Je ressors ce billet publié dans mon blog en décembre 2022.

J’y ajoute un texte de Benoit Debelloir qui l’a aussi beaucoup fréquenté.

Il me faut aussi rappeler son magnifique ouvrage « 101 Bretons des Temps modernes » (éd. ArMen). J’ai eu le plaisir de collaborer à cette brillante et (pas du tout) subjective sélection de Bretons que Frank résumait ainsi : « porte-plume racés, pionniers en tous genres, bourlingueurs des énièmes rugissants, poétesses, aventuriers au destin tragique, militants obstinés, peintres, beaux vivants, esthètes habités, coureurs et rameuses insatiables ». Entre Abjean et Villeglé, on y trouve Anjela Duval, Dupontel, Jakez-Hélias, Portzamparc, Bruno Collet, Kersalé,  Grall, Lafesse, Guillevic, Mathurin Méheut, Miossec, Stivel, Pétillon, Tal Coat… Je ne vais pas énumérer les 101 mais je vous conseille de le trouver en bibliothèque ou en librairie (sinon – en dernier ressort – sur Amazon)

« Lui, je l’ai découvert… au Brésil où je vivais au début des années 80. Autant dire que le bouillonnement rock rennais m’était un peu étranger. Néanmoins, un jour à Saõ Paulo, je tombe sur un numéro d’Actuel dont la couv’ titrait : « les rockers habitent chez leurs mamans », avec une photo de la bande Marquis de Sade. Et là, je tombe raide dingue de Frank Darcel (ne le lui répétez pas, il l’ignore !) et me promets de chercher à le connaitre si je rentrais à Rennes. Ce qui fut fait mais il était en mains et j’ai renoncé à mon projet de séduction.
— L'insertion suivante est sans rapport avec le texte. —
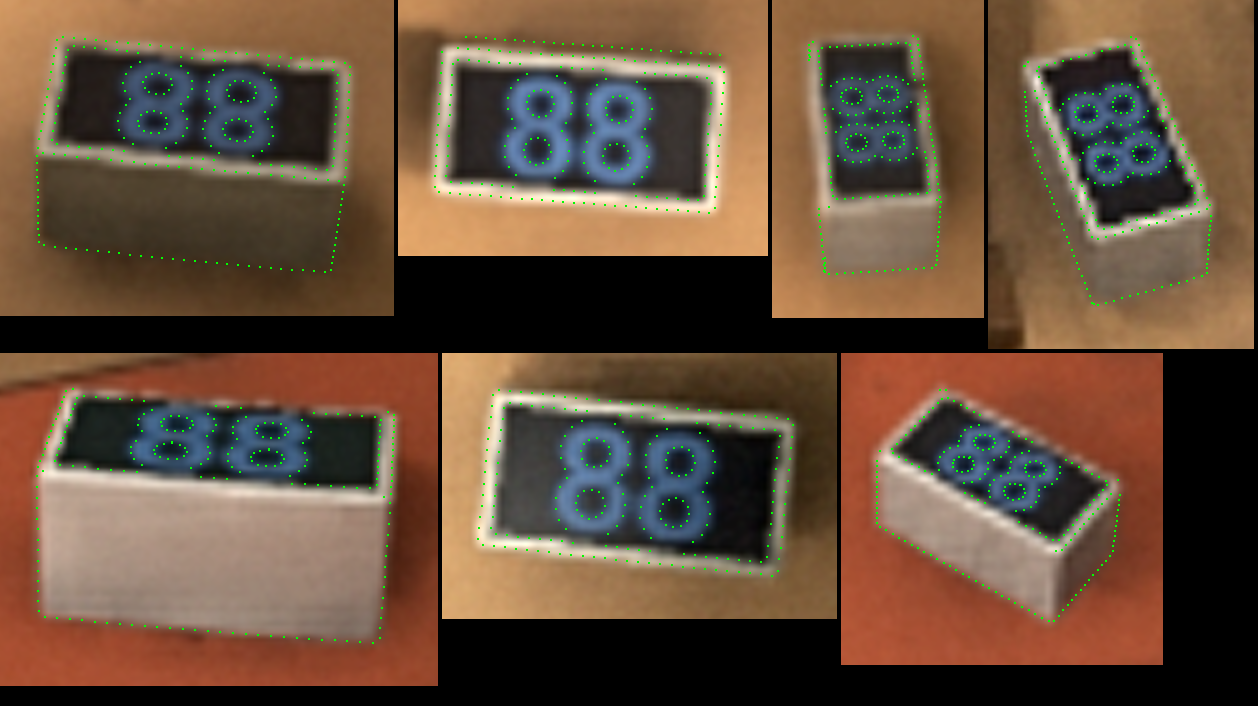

Néanmoins, je l’ai suivi comme groupie à certains concerts et comme militante au sein de ses diverses campagnes électorales (Breizh Europa, dont le site http://breizheuropa.bzh/ est inopérant actuellement)

Entre deux répètes en studio à Lanmeur, à Bruxelles ou ailleurs, Frank (désormais guitariste du groupe Marquis qui a sorti l’album “Aurora”) écrit des livres. Son dernier ? “L’armée des hommes libres” un roman d’anticipation qui résonne incroyablement avec l’actualité de la guerre en Ukraine. La fuite d’un soldat dans une Europe dévastée et ses rencontres plus ou moins heureuses avec d’autres humains dont le seul horizon est la survie à tout prix, est absolument stupéfiante. 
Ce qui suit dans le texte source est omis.